The audacity of a person in Mr. Luker's position presuming to recommend

anybody to me, took me so completely by surprise, that I sat silent

for the moment, wondering whether my own eyes had not deceived me. The

clerk, observing my bewilderment, favoured me with the result of his own

observation of the stranger who was waiting downstairs.
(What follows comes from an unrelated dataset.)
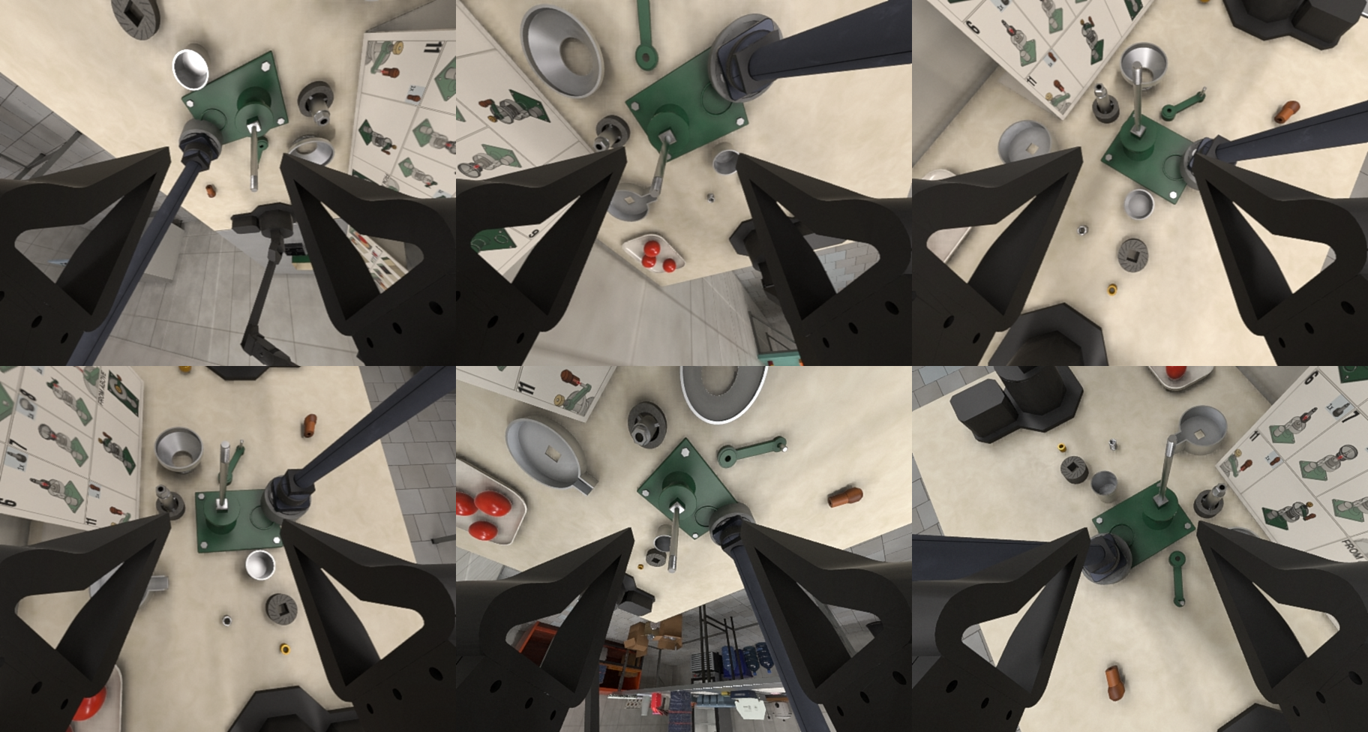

"He is rather a remarkable-looking man, sir. So dark in the complexion

that we all set him down in the office for an Indian, or something of

that sort."

Associating the clerk's idea with the line inscribed on the card in my

hand, I thought it possible that the Moonstone might be at the bottom of

Mr. Luker's recommendation, and of the stranger's visit at my office. To

the astonishment of my clerk, I at once decided on granting an interview

to the gentleman below.

In justification of the highly unprofessional sacrifice to mere

curiosity which I thus made, permit me to remind anybody who may read

these lines, that no living person (in England, at any rate) can claim

to have had such an intimate connexion with the romance of the Indian

Diamond as mine has been. I was trusted with the secret of Colonel

Herncastle's plan for escaping assassination. I received the Colonel's

letters, periodically reporting himself a living man. I drew his Will,

leaving the Moonstone to Miss Verinder. I persuaded his executor to act,

on the chance that the jewel might prove to be a valuable acquisition to

the family. And, lastly, I combated Mr. Franklin Blake's scruples,

and induced him to be the means of transporting the Diamond to Lady

Verinder's house. If anyone can claim a prescriptive right of interest

in the Moonstone, and in everything connected with it, I think it is

hardly to be denied that I am the man.

The moment my mysterious client was shown in, I felt an inner conviction

that I was in the presence of one of the three Indians--probably of the

chief. He was carefully dressed in European costume. But his swarthy

complexion, his long lithe figure, and his grave and graceful politeness

of manner were enough to betray his Oriental origin to any intelligent

eyes that looked at him.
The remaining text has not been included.